Pelestarian tenun bisa dilakukan melalui literasi. Budaya lisan dialihkan dalam bentuk buku, film, video dan sebagainya.
Peneliti muda dari UI, M Arief Wicaksono, adalah salah seorang akademisi yang turut melestarikan tenun Ende melalui buku hasil risetnya dengan judul Tenun Lio Nggela, Flores Tengah: Tradisi, Perkembangan, dan Dinamikanya.
Wicak, sapaan akrab Arief Wicaksono melihat keberagaman tenun di Flores saat dia meneliti rumah tradisional Ende. Di rumah tradisional itu dia melihat isu gender, ritual, termasuk tenun. Di Nggela, tempat penelitian dilakukan, dia melihat etnik Ende (barat), Lio (selatan), Sikka (agak ke timur).
Menurutnya, kegiatan menenun berawal dari pengalaman yang membentuk pengetahuan kemudian berlanjut menjadi tradisi dan akhirnya sampai kepada motif ekonomi. Kain tenun Ende dipertukarkan pada ritual pernikahan, kematian, membangun rumah dan kepuasan pribadi.

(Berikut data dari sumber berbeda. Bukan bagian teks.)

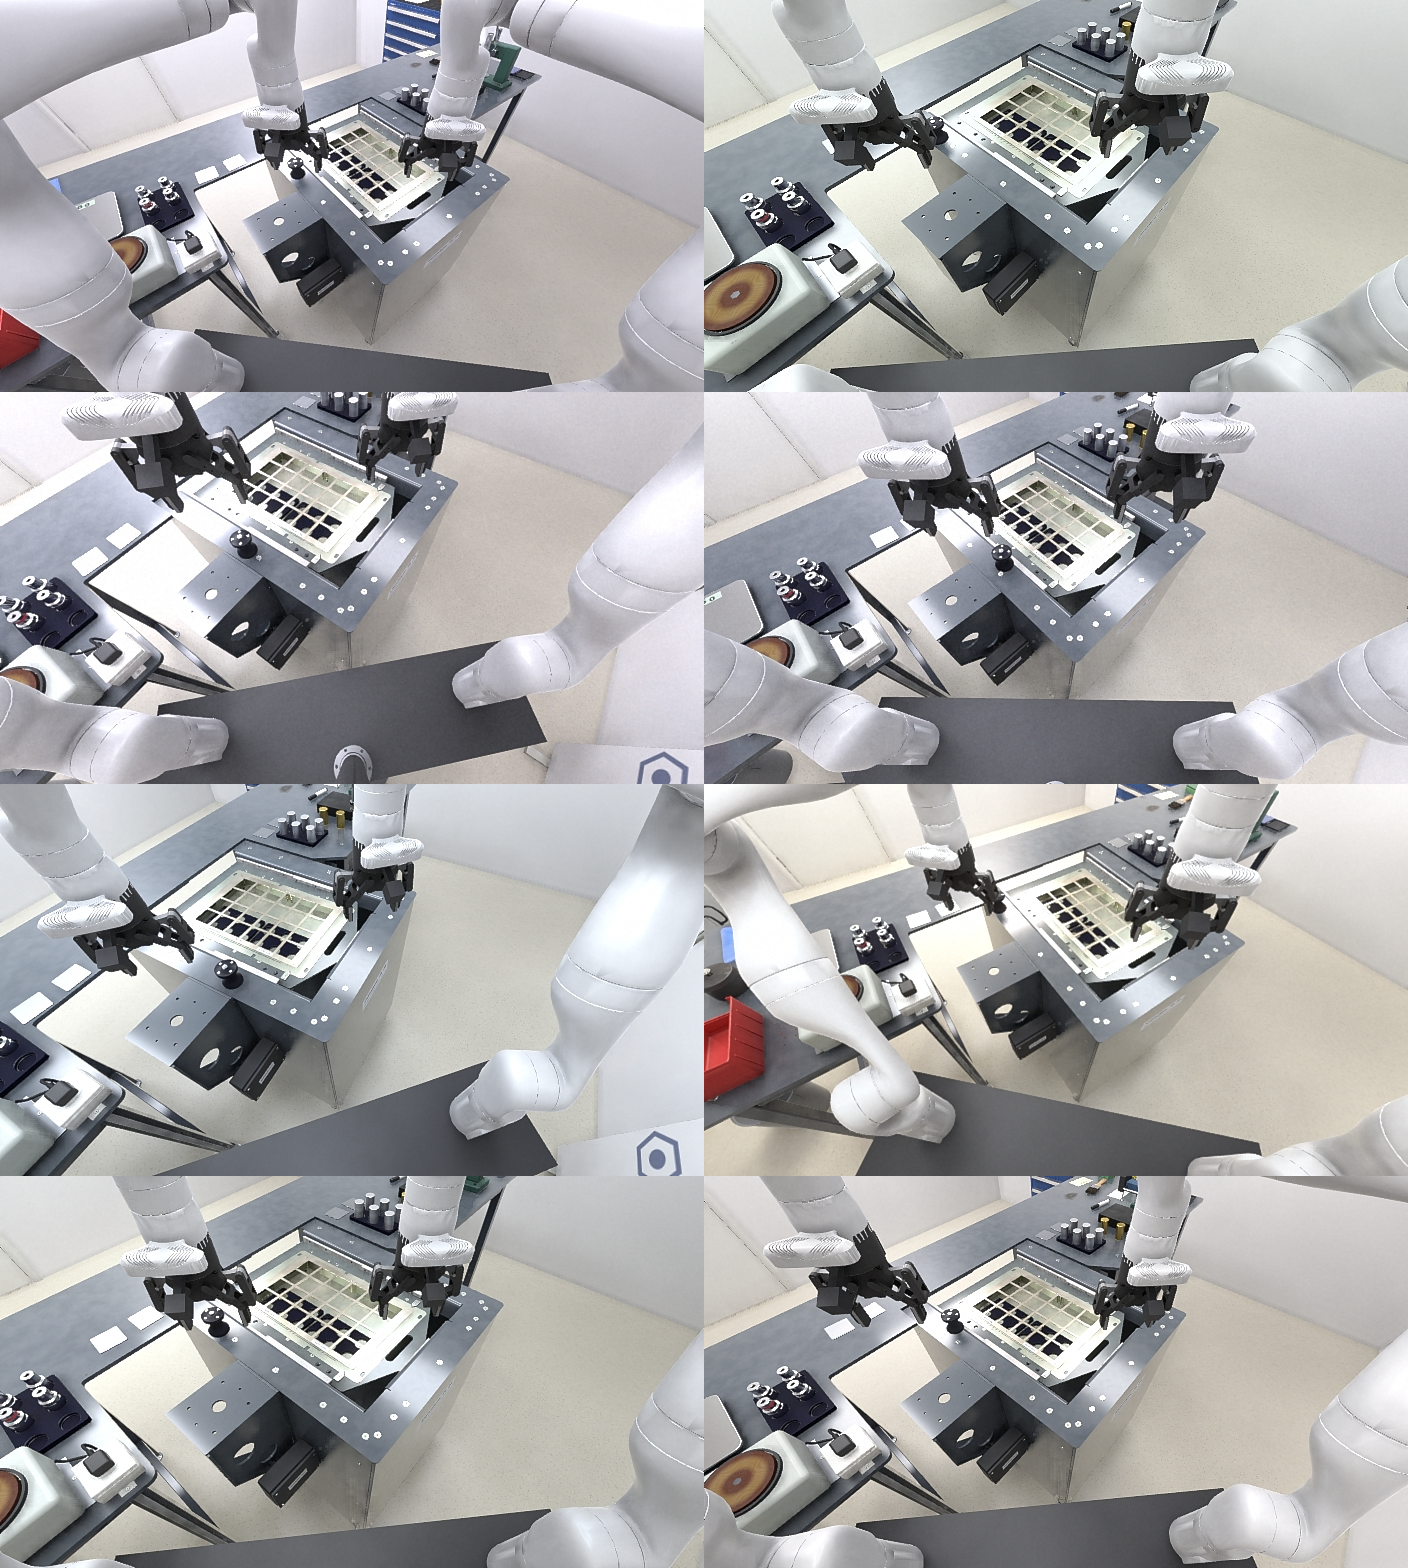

"Untuk alasan terakhir, biasanya penenun tidak menjual kain tenunnya, tetapi untuk dipakai sendiri sebagai bentuk kepuasan telah berhasil membuat tenun yang dirasa sulit," kata Wicak dalam kesempatan yang sama.
Hasil risetnya menemukan, tenun menempatkan perempuan pada posisi yang signifikan karena menghasilkan uang lebih cepat dibandingkan laki-laki yang mayoritas bekerja di ladang. Strategi promosi menjual tenun keluar, bisa dilakukan lewat jejaring diaspora. Tetapi mereka yang secara ekonomi rendah, bisa menjadi buruh tenun hingga membentuk komunitas tenun.
Ketua Umum Institut Literasi Nasionalisme Wahidah R Bulan mengatakan, tenun sebagai produk budaya perlu disosialisasikan melalu literasi. Tingkat literasi paling tinggi adalah bagaimana seseorang bisa mendorong anak bangsa menciptakan suatu produk pengetahuan.
"Yang terlibat dalam literasi kebudayaan ini, harus semuanya, penenun, masyarakat, kampus, dan sebagainya," ujar Wahidah.
Webinar nasional ini diikuti oleh lebih dari 70-an peserta dari seluruh Indonesia. Para peserta yang datang berasal dari berbagai latar belakang ini begitu antusias saat sesi tanya jawab dibuka.
Danny Tumbelaka, fotografer menanyakan tentang makna beberapa motif tenun. Begitu pun Edrida Pulungan, pecinta tenun, bertanya tentang bagaimana melestarikan generasi penenun yang kurang diminati, mengingat mayoritas penenun Ende berusia di atas 35 tahun keatas.
Webinar itu dimoderatori oleh Dwi Woro Retno Mastuti, peneliti budaya dari Universitas Indonesia. Kegiatan ini digelar oleh Rumah Cinwa (Cinta Wayang) dan Institut Literasi Nasionalisme (Ilnas).